Historically speaking, great Marvel console games have been far and few between, but the tide appears to be turning. In more traditional media, Marvel might have tried to address its shortcomings in content by bringing everything under the Marvel Studios umbrella and making the content itself. However, while Marvel Games has lent its logo to hundreds of titles dating back to the 1980s, Marvel has never made its own games. The company continues to outsource its video game projects, but by pivoting to partnerships with respected developers like Insomniac, Firaxis, and Eidos-Montréal, Marvel Games is finally prioritizing quality (while still supplying quantity). Gone are the days of Marvel’s video game output consisting almost solely of movie-tie-in cash grabs and Fortnite guest appearances. With Guardians of the Galaxy, Midnight Suns, Spider-Man 2, and Wolverine poised to capitalize on past triumphs and (hopefully) learn from mistakes such as Marvel’s Avengers, Marvel is taking (and, just maybe, making) higher-percentage shots.

Opinions may vary on whether it’s worth celebrating Marvel’s latest bid to burrow further into our collective cultural consciousness. For the most devoted fans of Marvel’s content, it probably can’t be a bad thing that there won’t be a day ending in y that doesn’t deliver a new and different type of Marvel entertainment.
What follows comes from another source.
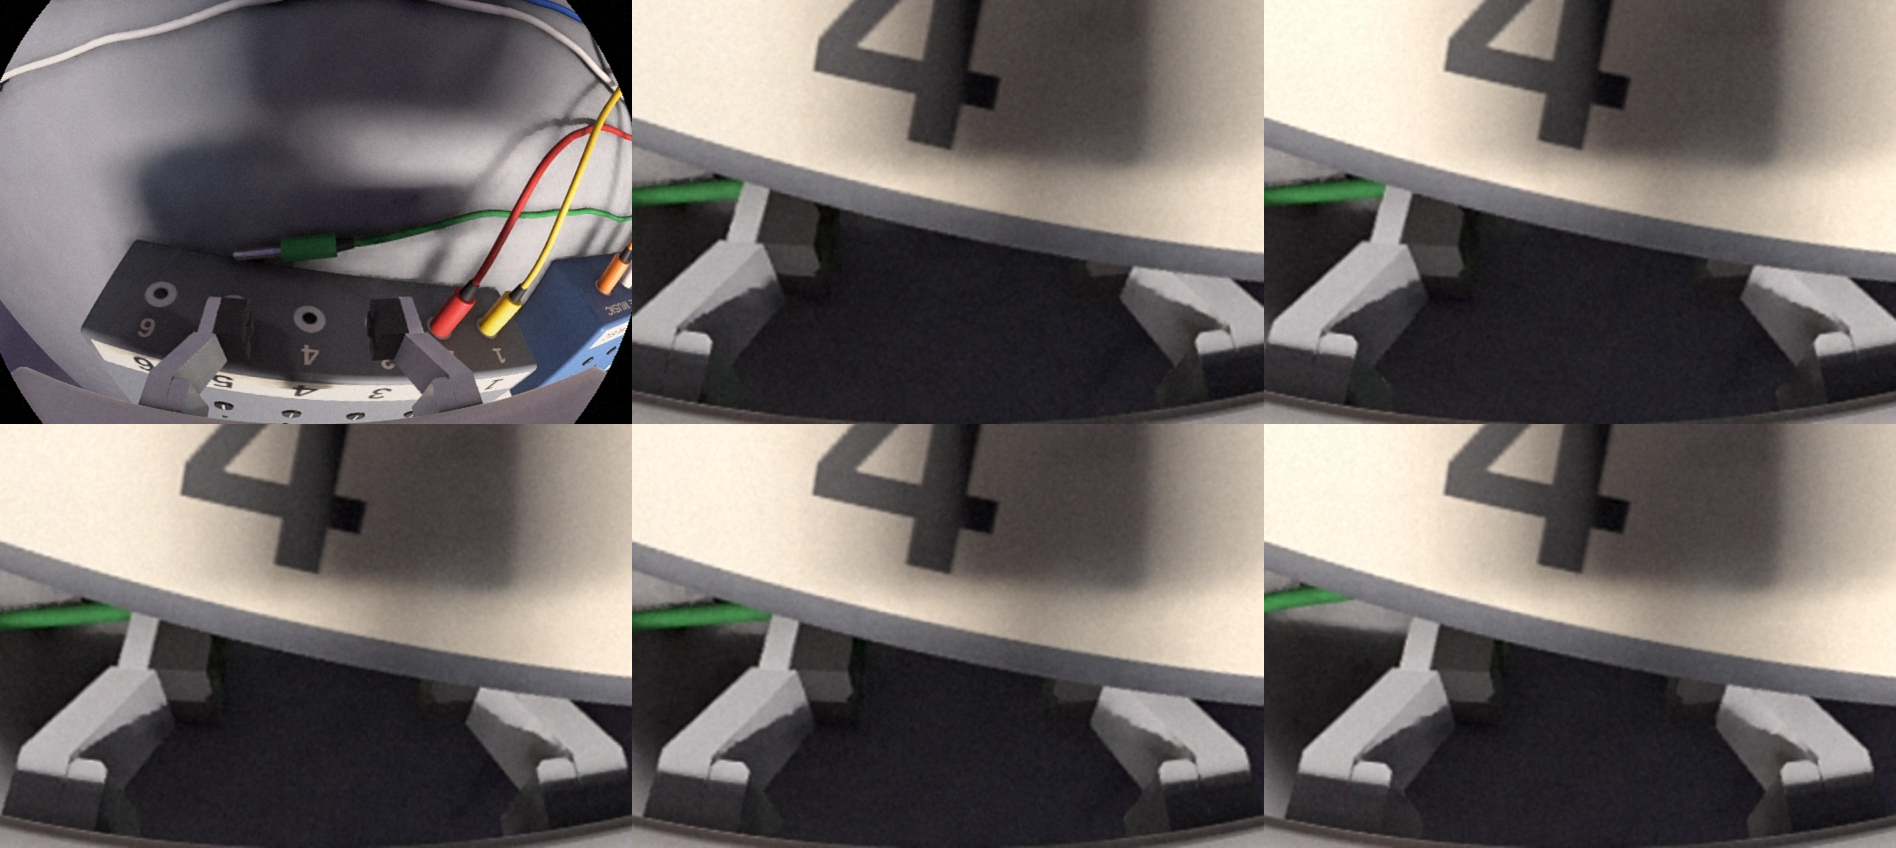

Others may struggle to keep pace with the accelerating superhero assembly line, or fear that saturation and overexposure will detract from what makes Marvel special.

Of course, this is what mega-conglomerates do: They grow even more mega. The only truly surprising aspect of Marvel’s intensified focus on video games is that it didn’t start sooner. As the company’s massive film empire enlarges like Alioth and it gains a firmer foothold in TV, it’s only natural that the powers behind the biggest moneymaker in all of entertainment would train their attention on the only big blank spot left on the multimedia bingo card—a pandemic-proof industry whose revenue dwarfs that of movies even in normal years. Also unsurprising: Marvel’s new approach to interactive entertainment is one manifestation of a more sweeping strategic reorientation by corporate parent Disney. The Mouse’s history in video games is just as hit-or-miss as Marvel’s, but it’s recently recommitted to green-lighting more polished, inventive titles based on franchises such as Star Wars, Pirates of the Caribbean, Avatar, and Indiana Jones.

It’s not inevitable that Marvel will extend its entertainment hegemony to video games: As multiple tech giants have discovered the hard way, making games is complicated. Marvel can’t simply snap its fingers and make its legacy of lousy games go away, let alone conjure classics at will. If we go forward in time to view alternate futures, though, every possible outcome of the coming conflict over gamers’ time and money has something in common: many more Marvel games. And in at least some of those futures, a higher percentage of those Marvel games are good.